Toujours dans le premier numéro de la précieuse revue Transitions (sur abonnements au 26 rue Georges Sand, 75016 Paris), Alastair Macintosh[1] pose la question de la capacité du marketing à promouvoir d’autres causes que celles de la société de consommation. En clair, le marketing est-il capable de promouvoir autre chose que la consommation « sans modération » de produits ou de services dans le but exclusif d’alimenter la croissance et les marges des industriels et des distributeurs ?

Que voudrait dire promouvoir de nouveaux modes de développement ou, comme le dit Macintosh, une « économie soutenable » ? Avant de parler de promotion, qui n’est que le second volet – il est vrai aujourd’hui prédominant – de la mission du marketing, la première question est celle de la capacité du marketing à décrypter et analyser les attentes plus ou moins émergentes des « citoyens-consommateurs » quant à cette économie soutenable.
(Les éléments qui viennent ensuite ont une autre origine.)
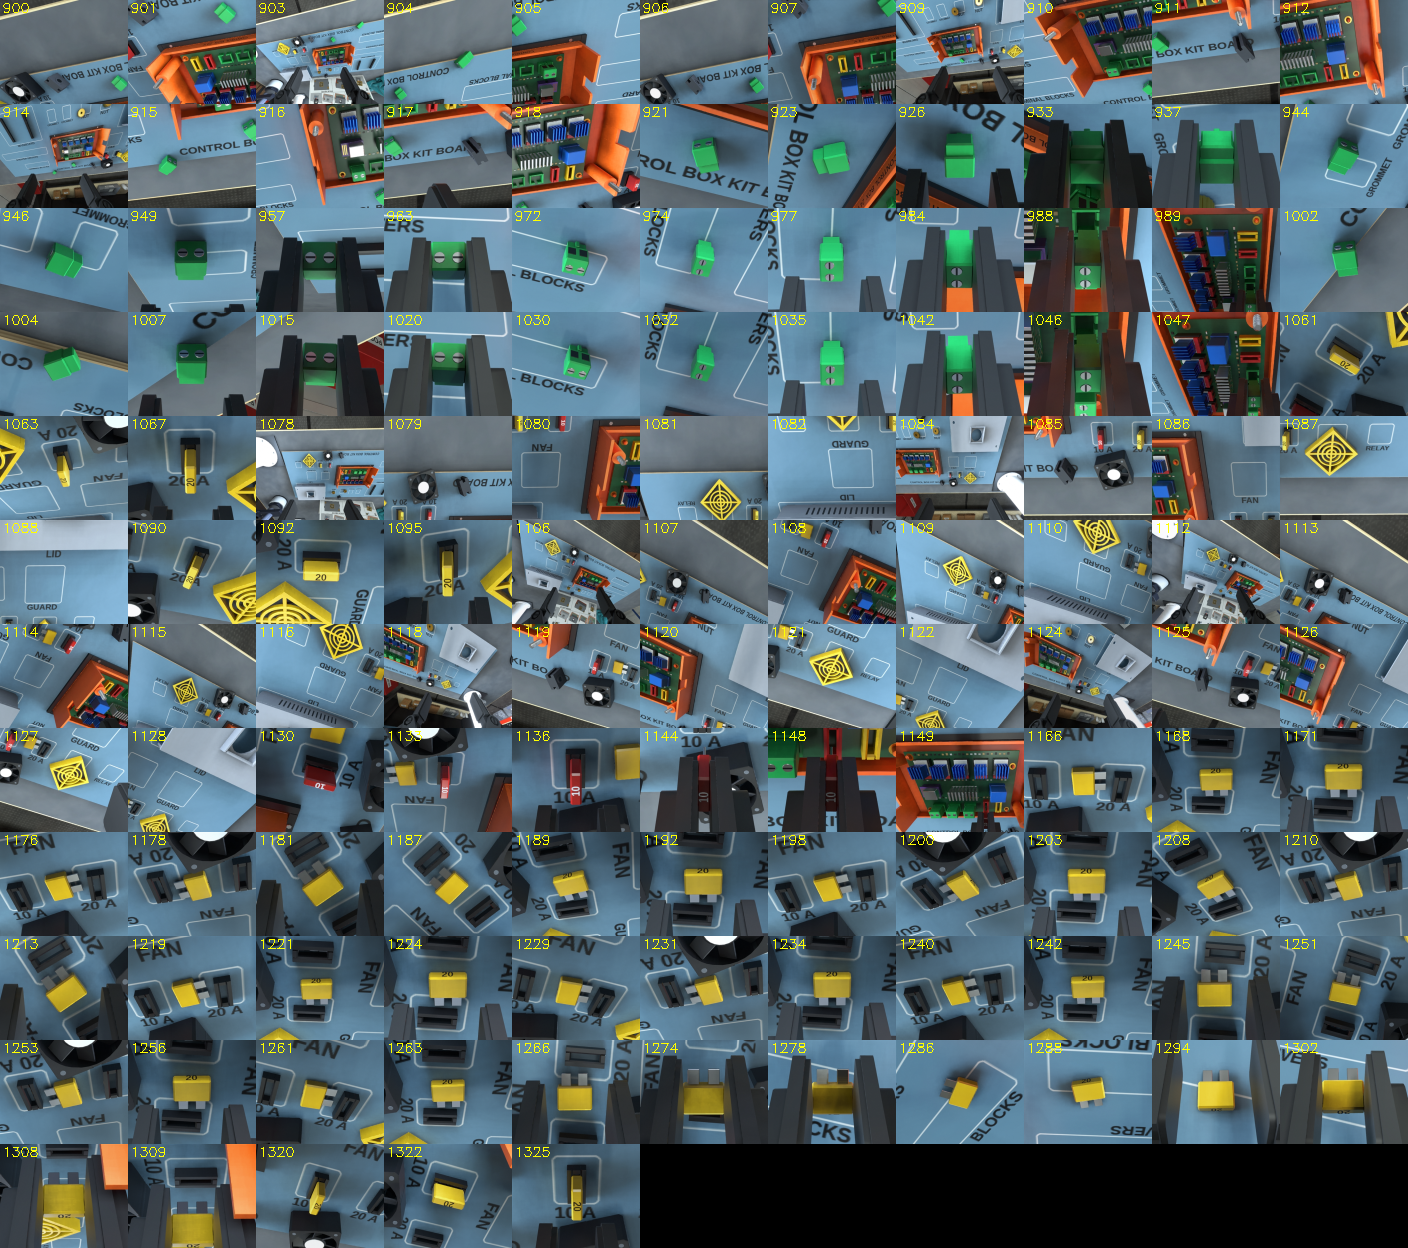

La seconde question est celle des mandants, c’est-à-dire des forces économiques et sociales ayant la volonté et la capacité d’impulser de nouvelles logiques d’offre, question inséparable de celle du financement des prestations marketing.

C’est bien évidemment la seconde question qui est la plus délicate. Quelles pourraient être ces mandants ? Les industries en place ? De nouveaux entrants ? Les distributeurs ? De nouvelles formes de groupement ou d’association de producteurs… ?

Pour ce qui est des industries en place et des distributeurs, une réorientation des stratégies vers de nouvelles logiques d’offre répondant aux besoins d’une économie soutenable reste hautement improbable à court terme.

Si je fais le parallèle avec le temps que met un véhicule terrestre à changer brutalement de cap, il faut prendre en compte :

1. le « temps de perception-réaction » du conducteur ;

2. le  « coefficient d’adhérence » du revêtement ;

3.  la vitesse et  la masse du véhicule ;

4. la technologie de freinage dont  ilest équipé.

Si je pousse la comparaison plus loin, on peut dire :

1. que le temps de « perception-réaction » des acteurs économiques en place est malheureusement long, d’autant que n’ayant pas vu venir la nappe de brouillard de la crise, ils n’ont aucune idée du virage à 90° qu’ils devraient prendre ;

2. que le « coefficient d’adhérence » du revêtement – ici la portance de la base client installée – est légèrement dégradée, mais qu’elle permet quand même un freinage correct ;

3. que la vitesse et la masse du véhicule créent une telle inertie qu’une décélération rapide et un changement de trajectoire de 90° sont difficilement envisageables ;

4. que la technologie de freinage – ici la capacité des entreprises industrielles et de la distribution à s’organiser pour un changement de cap – est largement insuffisante.

Je ne vois dong guère que des formes nouvelles de groupement de producteurs ou de nouveaux entrants qui puissent demander au marketing ce qu’il ne sait depuis longtemps plus faire : analyser, comprendre et exploiter la formidable énergie refoulée que constitue l’aspiration d’une grande partie consommateurs à changer leur vie et leur mode de consommation.